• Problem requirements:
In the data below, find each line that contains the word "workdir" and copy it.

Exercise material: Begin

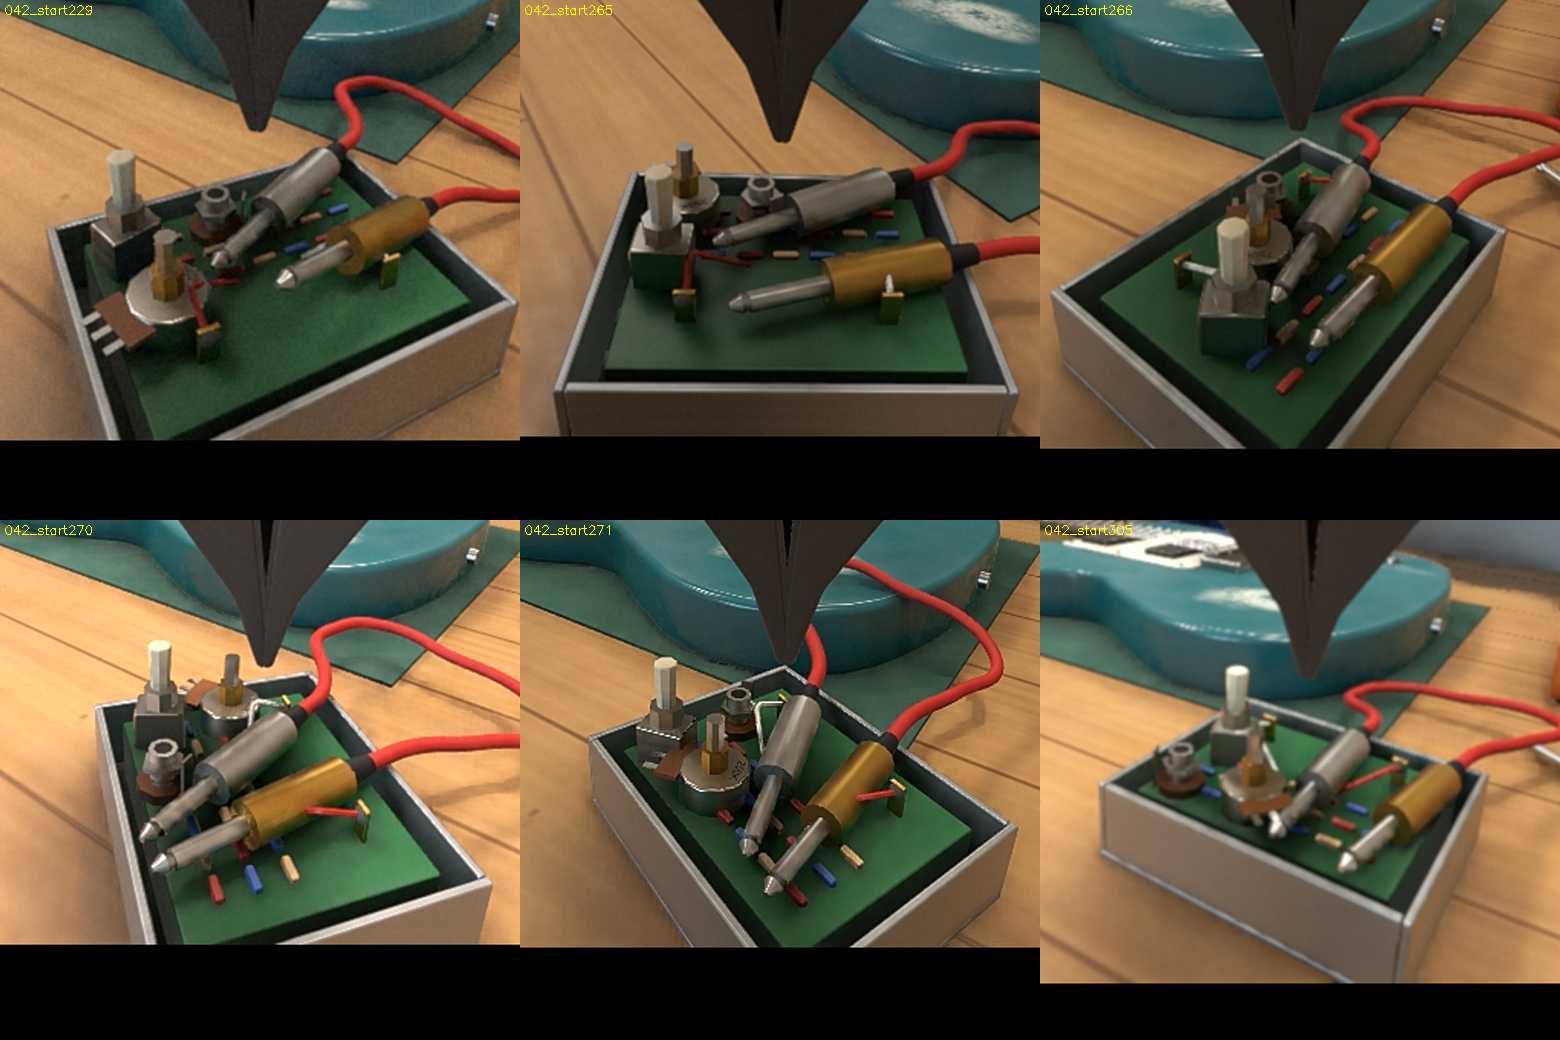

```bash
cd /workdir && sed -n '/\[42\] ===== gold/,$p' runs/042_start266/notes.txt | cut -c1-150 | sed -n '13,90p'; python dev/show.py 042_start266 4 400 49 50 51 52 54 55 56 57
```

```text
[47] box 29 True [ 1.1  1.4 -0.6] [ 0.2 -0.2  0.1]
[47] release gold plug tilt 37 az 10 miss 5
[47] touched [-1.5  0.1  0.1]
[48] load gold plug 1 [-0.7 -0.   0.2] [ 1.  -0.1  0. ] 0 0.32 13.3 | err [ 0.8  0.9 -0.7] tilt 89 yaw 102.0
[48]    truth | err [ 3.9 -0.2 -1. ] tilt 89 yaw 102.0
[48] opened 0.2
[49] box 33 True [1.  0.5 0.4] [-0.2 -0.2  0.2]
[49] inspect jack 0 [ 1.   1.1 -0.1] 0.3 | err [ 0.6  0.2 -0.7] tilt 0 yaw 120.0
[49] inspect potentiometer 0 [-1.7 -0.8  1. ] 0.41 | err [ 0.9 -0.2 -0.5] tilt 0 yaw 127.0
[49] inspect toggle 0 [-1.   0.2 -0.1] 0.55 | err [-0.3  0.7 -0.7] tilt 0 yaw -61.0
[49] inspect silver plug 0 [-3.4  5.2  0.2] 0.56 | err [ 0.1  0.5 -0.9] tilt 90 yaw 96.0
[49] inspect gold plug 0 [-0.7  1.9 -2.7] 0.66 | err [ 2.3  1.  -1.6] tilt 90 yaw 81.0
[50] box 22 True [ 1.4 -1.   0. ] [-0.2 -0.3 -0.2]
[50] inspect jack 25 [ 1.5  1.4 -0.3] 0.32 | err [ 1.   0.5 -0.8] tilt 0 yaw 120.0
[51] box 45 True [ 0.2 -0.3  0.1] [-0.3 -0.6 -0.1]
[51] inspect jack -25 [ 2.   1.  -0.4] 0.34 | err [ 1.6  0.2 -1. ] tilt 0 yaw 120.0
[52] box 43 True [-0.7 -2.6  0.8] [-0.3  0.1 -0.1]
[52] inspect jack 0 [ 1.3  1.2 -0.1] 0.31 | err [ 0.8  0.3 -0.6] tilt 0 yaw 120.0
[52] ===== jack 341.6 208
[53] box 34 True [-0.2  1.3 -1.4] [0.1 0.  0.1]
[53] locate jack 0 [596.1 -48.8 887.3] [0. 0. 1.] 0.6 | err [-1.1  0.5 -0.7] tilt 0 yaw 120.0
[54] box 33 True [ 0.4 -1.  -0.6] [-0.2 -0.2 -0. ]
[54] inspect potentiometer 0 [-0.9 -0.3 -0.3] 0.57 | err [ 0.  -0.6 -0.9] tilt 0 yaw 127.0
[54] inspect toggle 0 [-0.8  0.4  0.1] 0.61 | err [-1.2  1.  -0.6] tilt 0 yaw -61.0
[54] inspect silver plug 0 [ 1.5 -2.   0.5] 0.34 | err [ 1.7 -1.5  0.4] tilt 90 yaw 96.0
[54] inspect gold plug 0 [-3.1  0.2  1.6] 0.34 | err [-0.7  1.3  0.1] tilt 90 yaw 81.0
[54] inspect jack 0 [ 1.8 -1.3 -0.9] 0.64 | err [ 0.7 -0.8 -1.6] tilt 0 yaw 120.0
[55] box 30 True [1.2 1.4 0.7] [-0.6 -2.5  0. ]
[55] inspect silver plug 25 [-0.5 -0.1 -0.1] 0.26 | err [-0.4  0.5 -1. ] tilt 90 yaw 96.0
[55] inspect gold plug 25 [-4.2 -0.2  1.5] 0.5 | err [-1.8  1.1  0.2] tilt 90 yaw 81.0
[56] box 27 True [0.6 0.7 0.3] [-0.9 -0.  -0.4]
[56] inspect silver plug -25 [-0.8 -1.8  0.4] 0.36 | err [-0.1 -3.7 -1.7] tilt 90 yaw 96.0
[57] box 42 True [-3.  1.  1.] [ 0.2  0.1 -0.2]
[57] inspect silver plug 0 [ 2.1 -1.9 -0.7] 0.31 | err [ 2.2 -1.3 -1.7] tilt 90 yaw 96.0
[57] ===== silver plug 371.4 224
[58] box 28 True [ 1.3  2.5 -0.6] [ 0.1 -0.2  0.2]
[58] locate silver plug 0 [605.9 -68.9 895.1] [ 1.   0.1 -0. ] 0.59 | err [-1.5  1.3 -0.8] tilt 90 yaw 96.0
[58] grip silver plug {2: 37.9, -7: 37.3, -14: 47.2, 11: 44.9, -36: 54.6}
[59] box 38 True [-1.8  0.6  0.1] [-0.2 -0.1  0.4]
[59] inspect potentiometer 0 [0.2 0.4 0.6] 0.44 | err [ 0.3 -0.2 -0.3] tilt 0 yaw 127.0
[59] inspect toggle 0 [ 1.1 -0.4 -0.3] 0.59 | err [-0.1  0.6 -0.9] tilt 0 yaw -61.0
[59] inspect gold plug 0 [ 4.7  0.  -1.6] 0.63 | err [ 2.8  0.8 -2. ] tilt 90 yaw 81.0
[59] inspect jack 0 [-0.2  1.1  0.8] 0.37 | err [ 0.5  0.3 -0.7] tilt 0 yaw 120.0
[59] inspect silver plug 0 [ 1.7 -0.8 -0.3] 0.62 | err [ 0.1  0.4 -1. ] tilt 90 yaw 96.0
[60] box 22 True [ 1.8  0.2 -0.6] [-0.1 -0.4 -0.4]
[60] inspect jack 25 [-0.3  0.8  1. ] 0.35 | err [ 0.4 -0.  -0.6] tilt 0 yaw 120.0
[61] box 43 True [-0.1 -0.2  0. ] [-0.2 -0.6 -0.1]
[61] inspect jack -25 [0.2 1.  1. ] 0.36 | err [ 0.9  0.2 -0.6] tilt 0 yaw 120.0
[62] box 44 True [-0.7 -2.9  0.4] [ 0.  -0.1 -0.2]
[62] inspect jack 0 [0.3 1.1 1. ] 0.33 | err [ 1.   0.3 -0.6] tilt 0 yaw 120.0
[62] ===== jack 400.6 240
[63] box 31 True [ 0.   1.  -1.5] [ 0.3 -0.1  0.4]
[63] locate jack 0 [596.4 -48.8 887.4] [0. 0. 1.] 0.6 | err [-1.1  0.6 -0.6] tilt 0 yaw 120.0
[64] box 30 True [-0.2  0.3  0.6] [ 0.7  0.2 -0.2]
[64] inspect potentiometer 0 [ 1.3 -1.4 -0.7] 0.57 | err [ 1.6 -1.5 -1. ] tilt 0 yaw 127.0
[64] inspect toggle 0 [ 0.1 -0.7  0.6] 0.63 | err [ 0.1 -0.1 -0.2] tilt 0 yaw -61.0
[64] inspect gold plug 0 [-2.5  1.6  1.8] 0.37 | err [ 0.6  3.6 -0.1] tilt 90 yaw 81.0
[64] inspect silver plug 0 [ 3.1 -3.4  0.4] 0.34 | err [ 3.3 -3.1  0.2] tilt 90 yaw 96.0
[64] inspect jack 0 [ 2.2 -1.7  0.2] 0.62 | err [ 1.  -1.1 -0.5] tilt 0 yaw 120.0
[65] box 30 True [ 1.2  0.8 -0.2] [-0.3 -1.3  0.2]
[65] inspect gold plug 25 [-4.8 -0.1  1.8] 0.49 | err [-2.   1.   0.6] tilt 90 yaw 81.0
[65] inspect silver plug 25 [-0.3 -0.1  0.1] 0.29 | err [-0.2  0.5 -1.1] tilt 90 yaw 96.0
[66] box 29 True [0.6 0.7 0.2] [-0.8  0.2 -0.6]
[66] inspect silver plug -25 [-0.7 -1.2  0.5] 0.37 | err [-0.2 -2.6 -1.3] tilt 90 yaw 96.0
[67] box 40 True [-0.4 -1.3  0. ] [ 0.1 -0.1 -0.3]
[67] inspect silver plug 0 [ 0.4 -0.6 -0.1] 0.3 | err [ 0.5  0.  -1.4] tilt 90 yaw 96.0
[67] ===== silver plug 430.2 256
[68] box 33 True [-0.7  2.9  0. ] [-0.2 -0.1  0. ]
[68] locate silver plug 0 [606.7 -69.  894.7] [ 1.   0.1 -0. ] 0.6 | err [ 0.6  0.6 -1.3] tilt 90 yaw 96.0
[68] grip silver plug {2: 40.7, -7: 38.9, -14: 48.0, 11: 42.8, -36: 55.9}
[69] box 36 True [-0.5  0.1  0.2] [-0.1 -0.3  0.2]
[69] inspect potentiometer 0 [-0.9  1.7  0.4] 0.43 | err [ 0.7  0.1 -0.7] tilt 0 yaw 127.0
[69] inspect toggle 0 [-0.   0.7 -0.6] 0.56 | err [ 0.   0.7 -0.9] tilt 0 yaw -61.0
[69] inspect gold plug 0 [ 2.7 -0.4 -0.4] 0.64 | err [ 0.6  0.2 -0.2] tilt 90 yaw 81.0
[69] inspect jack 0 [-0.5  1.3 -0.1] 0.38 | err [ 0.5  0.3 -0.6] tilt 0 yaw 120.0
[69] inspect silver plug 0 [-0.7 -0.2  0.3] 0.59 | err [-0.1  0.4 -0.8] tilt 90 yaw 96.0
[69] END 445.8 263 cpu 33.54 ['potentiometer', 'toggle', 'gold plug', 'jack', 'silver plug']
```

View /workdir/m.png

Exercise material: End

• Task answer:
cd /workdir && sed -n '/\[42\] ===== gold/,$p' runs/042_start266/notes.txt | cut -c1-150 | sed -n '13,90p'; python dev/show.py 042_start266 4 400 49 50 51 52 54 55 56 57
View /workdir/m.png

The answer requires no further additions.